So it befell that the Wilbur twin shyly approached the group by the felled tree, and the watching father saw the two children, after a moment's hesitancy on the part of Juliana, disappear from view over the crest of the ridge. Dave continued to loll by the stile and to watch the waiting Juliana, thinking of gypsies and the pure joy of wandering. He began to repeat some verses he had lately happened upon, murmuring them to a little mass of white clouds far off against the blue of the summer sky, where the pale bronze moon lonesomely hung. He liked the words and the moon and gypsies joyously foot-loose, and he again grew sympathetic for Juliana's small-town plight. He felt a large pagan tolerance for those warped souls pent in small towns.
After twenty minutes of this he faintly heard a call from Juliana, sent after the children below her. He saw her stand to beckon commandingly and watch to see if she were obeyed. Then she turned and came slowly back up the path that would lead to the stile. Again Dave absently murmured his verses.
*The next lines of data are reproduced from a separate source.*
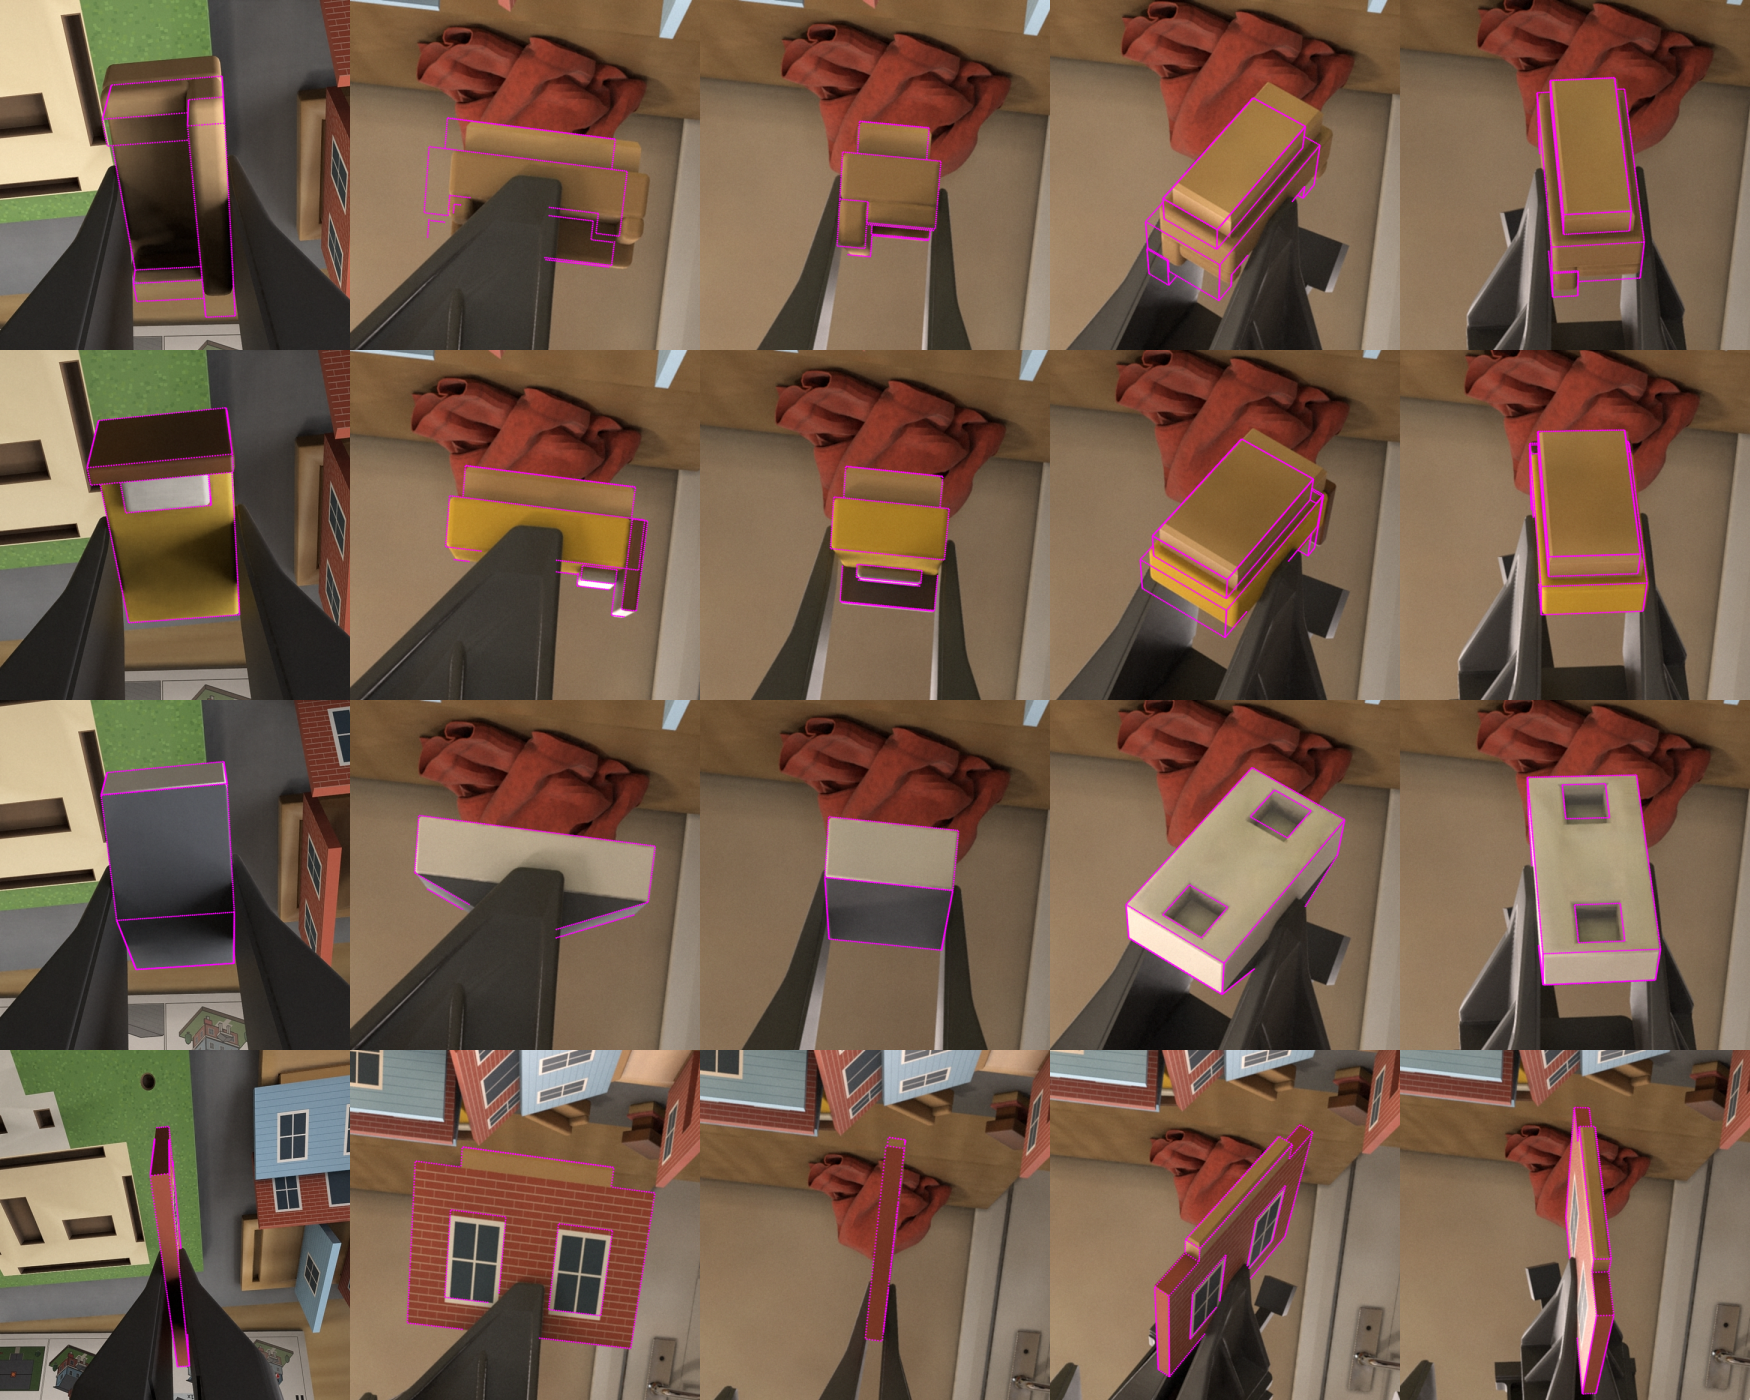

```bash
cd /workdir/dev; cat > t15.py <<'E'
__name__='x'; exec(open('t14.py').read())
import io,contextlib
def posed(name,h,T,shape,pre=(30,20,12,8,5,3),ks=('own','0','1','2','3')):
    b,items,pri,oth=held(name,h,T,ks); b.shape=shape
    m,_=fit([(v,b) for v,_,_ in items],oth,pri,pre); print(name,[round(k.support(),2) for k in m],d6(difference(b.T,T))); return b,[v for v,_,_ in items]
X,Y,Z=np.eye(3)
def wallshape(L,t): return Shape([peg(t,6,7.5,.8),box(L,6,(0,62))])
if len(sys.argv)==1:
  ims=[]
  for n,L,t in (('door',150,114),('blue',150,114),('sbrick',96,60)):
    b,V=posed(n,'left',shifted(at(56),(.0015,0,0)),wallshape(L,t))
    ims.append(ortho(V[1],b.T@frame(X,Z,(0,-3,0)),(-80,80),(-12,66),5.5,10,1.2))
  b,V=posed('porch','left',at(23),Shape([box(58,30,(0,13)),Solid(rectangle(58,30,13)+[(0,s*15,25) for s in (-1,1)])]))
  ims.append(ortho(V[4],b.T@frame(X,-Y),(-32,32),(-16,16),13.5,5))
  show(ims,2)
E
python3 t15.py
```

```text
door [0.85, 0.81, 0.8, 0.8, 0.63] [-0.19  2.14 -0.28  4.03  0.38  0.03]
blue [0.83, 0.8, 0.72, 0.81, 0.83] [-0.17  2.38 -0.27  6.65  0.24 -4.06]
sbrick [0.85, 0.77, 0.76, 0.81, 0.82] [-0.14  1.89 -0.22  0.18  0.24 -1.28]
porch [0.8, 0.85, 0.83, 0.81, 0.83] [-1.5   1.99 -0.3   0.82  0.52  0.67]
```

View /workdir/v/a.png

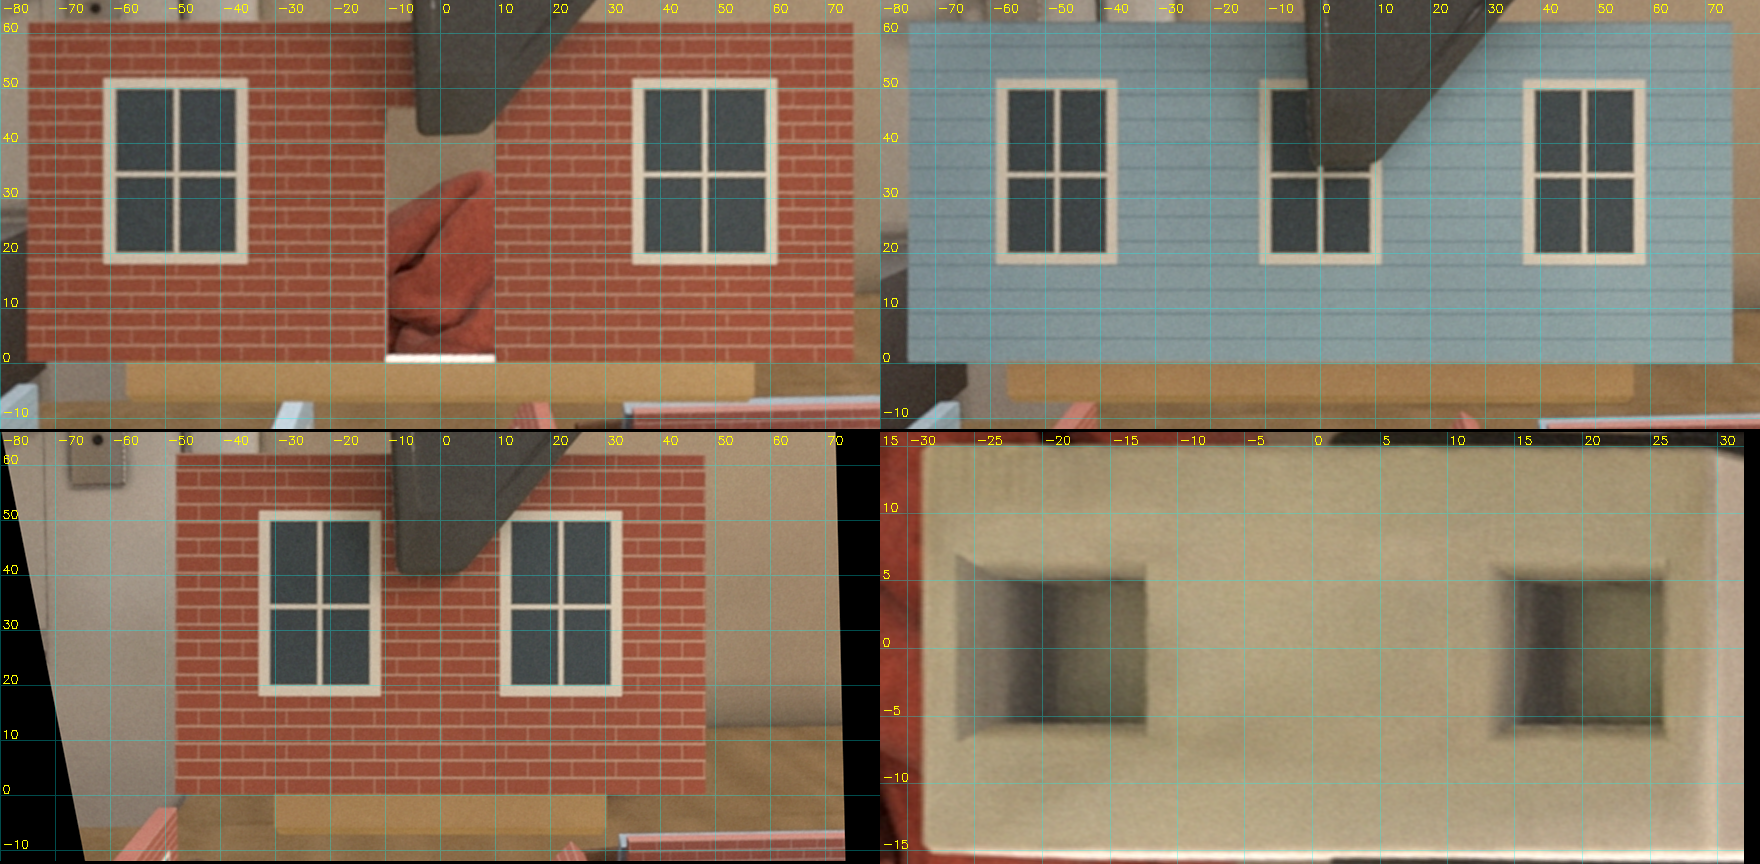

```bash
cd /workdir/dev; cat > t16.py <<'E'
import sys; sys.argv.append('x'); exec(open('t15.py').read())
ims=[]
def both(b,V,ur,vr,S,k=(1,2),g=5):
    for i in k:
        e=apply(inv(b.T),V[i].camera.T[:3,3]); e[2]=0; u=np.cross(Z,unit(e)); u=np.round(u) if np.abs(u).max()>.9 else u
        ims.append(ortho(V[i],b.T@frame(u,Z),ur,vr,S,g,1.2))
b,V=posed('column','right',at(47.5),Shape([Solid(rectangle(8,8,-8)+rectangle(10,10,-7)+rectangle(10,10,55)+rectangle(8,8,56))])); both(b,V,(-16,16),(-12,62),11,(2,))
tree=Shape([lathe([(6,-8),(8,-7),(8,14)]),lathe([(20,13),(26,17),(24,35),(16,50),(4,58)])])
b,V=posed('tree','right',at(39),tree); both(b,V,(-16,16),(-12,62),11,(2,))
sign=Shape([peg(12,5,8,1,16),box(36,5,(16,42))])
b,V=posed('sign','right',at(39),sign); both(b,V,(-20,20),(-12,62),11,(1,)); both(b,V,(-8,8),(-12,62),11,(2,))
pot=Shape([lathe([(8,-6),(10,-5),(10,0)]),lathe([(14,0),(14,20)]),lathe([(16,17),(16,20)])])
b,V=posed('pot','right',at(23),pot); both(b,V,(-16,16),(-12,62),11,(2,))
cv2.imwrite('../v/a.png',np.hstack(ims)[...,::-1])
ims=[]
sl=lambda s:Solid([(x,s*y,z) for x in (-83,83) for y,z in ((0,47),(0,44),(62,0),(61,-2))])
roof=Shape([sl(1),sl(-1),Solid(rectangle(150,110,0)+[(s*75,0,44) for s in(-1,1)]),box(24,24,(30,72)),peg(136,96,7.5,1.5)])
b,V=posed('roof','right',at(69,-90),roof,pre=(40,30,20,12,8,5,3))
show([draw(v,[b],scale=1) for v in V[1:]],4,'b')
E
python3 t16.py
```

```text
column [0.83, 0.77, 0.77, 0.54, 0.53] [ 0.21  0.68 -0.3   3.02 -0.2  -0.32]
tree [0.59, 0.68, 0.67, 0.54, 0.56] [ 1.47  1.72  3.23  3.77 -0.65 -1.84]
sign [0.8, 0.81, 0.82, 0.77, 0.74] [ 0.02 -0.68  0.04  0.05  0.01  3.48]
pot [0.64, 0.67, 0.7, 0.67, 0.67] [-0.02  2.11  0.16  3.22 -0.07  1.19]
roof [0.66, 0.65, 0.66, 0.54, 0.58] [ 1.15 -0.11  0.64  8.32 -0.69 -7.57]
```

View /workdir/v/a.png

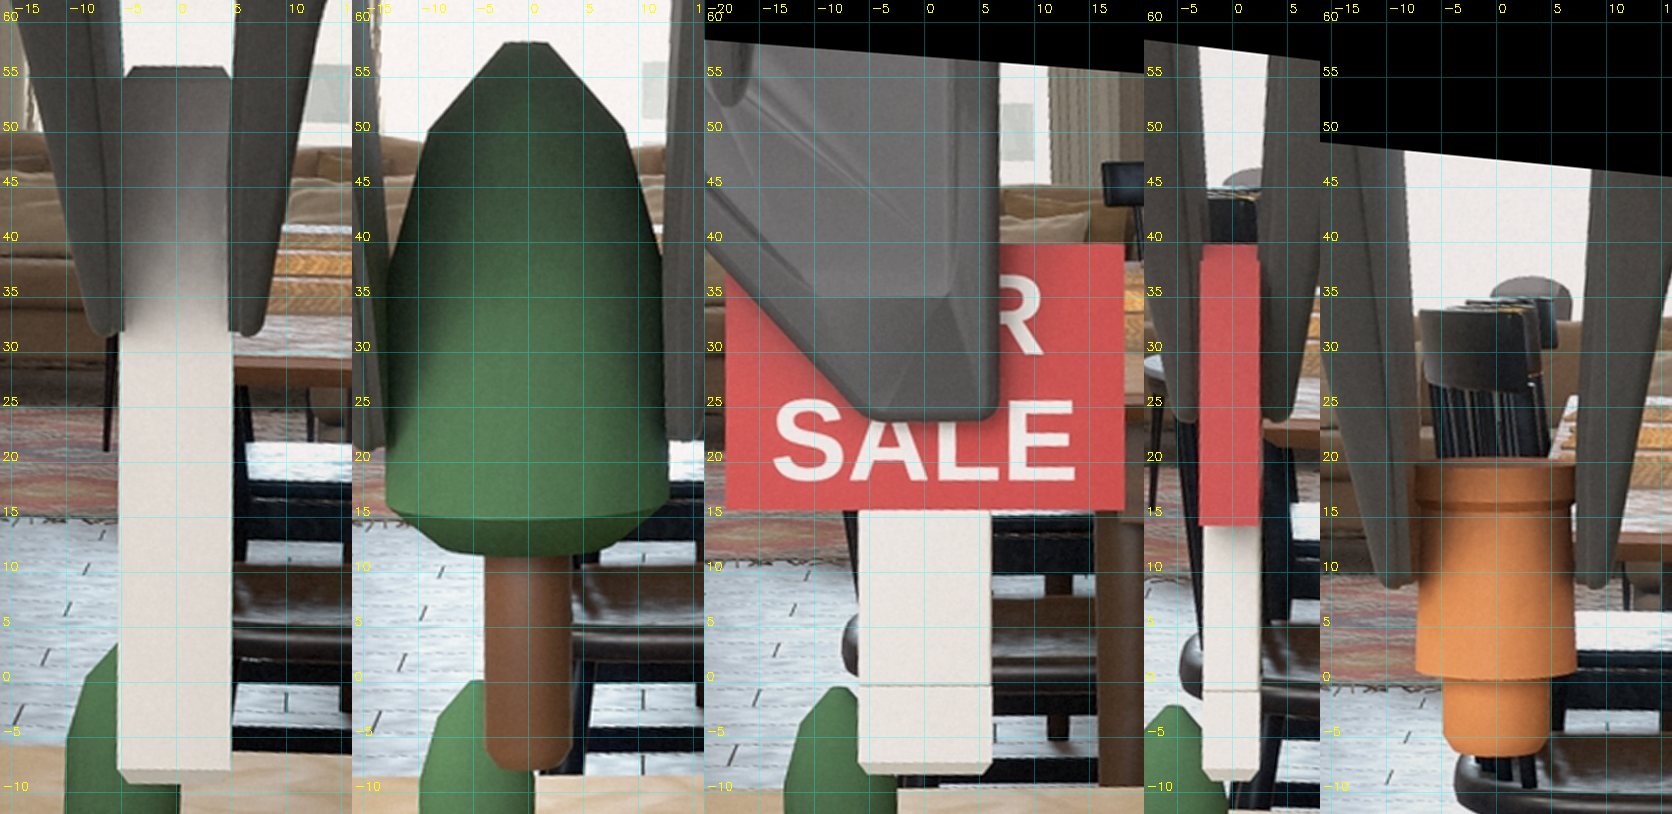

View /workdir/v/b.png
Juliana approached the stile, walking briskly now. She was halted by surprising speech from this rather cheaply debonair creature who looked so nearly like a gentleman and yet so plainly was not.
"Wanted to be off with 'em, didn't you?" Dave was saying brightly; "off and over the edge of the world, all foot-loose and free as wind, going over strange roads and lying by night under the stars."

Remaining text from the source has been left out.